Whew Diwali..

So Diwali has gone. I have to admit it’s a bit of relief. Oh I like Diwali, in fact I like all festivals but they do turn your life upside down. There’s loads to do. You are overworked and the maids are overworked and are always in a hurry and more than a little cranky.

The kids are in the way.. Either they’re disconnected with the cleaning and decorating, which irks you no end or they want to do everything and that’s worse because you have to think up ways so they can help without doubling your work. The hapless souls got more than their share of yelling thanks to frayed nerves. Not that they seemed to mind. Egged on by friends they kept up a steady list of completely non priority demands.. May I have a pat pat gun? May we buy some Lotus flowers? Can we get home the PS 3? In fact when I took some time making the rangoli for the puja N asked if we cold postpone the puja to the next day and go down for the fireworks right away. Priorities!

When we did go down she discovered a sudden fear of fireworks. Last year she was the one going crazy setting off rockets and anars while H stood in a corner trying to pretend he wasn’t scared. Well this year he got over his fear and N developed cold feet to the extent of dropping the phuljhadi even before it was half done. I’ve no clue what has brought this on. Investigation is pending!

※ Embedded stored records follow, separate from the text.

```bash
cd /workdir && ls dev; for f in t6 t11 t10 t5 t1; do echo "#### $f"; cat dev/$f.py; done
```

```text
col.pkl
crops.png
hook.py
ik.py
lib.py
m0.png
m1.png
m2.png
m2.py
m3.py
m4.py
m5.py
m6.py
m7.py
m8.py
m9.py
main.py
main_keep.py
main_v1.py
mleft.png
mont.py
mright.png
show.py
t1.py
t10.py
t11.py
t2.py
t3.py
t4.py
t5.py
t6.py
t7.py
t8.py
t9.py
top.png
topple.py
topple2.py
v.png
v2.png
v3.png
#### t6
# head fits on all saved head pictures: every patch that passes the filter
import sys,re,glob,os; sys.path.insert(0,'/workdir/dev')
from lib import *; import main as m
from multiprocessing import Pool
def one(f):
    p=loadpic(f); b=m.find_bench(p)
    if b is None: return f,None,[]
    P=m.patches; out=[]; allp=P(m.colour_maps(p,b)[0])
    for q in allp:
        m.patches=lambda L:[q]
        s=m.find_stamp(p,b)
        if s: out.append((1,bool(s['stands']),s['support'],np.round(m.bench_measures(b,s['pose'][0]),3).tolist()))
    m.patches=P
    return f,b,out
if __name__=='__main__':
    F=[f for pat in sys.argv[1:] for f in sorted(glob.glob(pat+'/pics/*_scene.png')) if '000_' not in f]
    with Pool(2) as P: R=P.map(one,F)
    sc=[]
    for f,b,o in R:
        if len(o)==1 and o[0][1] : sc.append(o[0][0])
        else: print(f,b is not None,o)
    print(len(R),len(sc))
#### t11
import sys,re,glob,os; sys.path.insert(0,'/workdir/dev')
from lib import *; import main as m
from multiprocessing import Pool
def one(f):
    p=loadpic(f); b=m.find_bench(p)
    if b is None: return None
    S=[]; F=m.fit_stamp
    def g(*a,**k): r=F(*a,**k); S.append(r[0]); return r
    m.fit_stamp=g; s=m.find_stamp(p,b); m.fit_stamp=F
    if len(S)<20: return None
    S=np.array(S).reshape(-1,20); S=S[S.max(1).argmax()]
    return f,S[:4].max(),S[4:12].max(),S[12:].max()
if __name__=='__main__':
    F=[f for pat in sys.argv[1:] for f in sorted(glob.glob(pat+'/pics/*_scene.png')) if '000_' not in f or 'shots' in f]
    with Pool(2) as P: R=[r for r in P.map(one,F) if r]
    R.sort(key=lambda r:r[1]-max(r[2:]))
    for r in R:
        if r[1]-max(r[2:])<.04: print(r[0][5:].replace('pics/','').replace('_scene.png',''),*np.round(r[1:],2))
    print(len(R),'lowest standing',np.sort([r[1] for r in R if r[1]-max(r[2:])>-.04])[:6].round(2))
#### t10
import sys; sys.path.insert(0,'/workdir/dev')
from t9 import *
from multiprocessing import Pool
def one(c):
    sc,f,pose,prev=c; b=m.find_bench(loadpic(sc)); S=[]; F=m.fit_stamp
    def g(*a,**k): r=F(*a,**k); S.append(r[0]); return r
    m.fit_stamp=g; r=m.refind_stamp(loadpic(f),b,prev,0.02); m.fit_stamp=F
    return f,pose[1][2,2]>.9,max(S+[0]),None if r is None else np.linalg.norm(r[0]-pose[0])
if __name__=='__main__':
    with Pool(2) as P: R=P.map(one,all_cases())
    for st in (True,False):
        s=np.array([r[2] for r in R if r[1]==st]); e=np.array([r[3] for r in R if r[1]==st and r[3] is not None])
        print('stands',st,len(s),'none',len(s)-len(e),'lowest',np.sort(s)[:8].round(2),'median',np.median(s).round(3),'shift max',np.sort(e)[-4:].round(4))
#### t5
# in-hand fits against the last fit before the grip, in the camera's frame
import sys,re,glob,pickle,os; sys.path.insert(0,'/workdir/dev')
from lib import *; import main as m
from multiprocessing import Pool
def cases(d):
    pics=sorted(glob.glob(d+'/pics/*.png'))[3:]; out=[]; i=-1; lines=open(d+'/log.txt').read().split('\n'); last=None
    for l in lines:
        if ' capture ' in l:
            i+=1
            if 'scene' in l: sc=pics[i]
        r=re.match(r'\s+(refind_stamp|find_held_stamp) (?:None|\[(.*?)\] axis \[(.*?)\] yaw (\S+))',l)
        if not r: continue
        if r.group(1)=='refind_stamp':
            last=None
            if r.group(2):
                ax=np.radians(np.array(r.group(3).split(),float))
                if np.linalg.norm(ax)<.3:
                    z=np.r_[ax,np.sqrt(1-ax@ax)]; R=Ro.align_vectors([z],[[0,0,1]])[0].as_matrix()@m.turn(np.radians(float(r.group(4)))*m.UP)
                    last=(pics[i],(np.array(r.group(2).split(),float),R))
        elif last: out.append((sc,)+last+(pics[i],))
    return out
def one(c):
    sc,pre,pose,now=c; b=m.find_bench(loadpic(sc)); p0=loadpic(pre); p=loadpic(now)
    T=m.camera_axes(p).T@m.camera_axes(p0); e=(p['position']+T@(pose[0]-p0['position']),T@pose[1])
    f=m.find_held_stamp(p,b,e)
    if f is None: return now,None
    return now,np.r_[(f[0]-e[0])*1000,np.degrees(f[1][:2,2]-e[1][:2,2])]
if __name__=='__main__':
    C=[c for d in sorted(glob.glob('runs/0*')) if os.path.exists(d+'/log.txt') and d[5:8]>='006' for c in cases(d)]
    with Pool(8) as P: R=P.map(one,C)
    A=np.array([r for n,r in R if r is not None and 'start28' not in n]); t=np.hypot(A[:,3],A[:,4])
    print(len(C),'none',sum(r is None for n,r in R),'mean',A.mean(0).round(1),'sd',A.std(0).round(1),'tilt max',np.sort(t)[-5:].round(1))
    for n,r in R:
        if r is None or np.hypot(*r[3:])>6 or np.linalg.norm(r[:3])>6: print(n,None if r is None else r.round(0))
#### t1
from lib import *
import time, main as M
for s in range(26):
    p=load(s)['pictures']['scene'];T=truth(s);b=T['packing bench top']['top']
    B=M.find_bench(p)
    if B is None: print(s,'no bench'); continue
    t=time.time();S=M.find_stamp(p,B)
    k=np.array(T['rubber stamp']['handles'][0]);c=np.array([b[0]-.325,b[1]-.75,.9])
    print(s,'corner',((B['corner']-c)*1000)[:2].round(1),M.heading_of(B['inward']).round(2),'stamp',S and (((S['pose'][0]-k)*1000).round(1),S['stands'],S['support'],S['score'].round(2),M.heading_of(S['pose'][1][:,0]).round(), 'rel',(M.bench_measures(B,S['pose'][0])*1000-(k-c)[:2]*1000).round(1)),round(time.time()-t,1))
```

H on the other hand was all over the place, a phuljhadi in one hand and his dhoti in the other (despite repeated assurances I could not convince him that it wouldn’t fall off if he let it go).

The Husband probably puzzled and very annoyed by his star performer’s seemingly irrational fear, gave her a piece of his mind. By the time I reached down after wishing a few friends N had been home in search of me and when I ‘didn’t open the door’ had assumed I was ‘lost’ and was crying in one corner.

We had kept the menu simple. I did manage to make jimikand (or Yam). According to North Indian folklore if you don’t eat Yam on Diwali day you are reborn as a chhuchhundar (Wiki calls it the Asian House Shrew). And so I saved my family from an extremely smelly next life (Oh yeah they smell BAD). For the record the yam kebabs I tried (for the first time) turned out quite delectable.

So that was our Diwali!!

I might not agree with Scrooge but I can see where he was coming from.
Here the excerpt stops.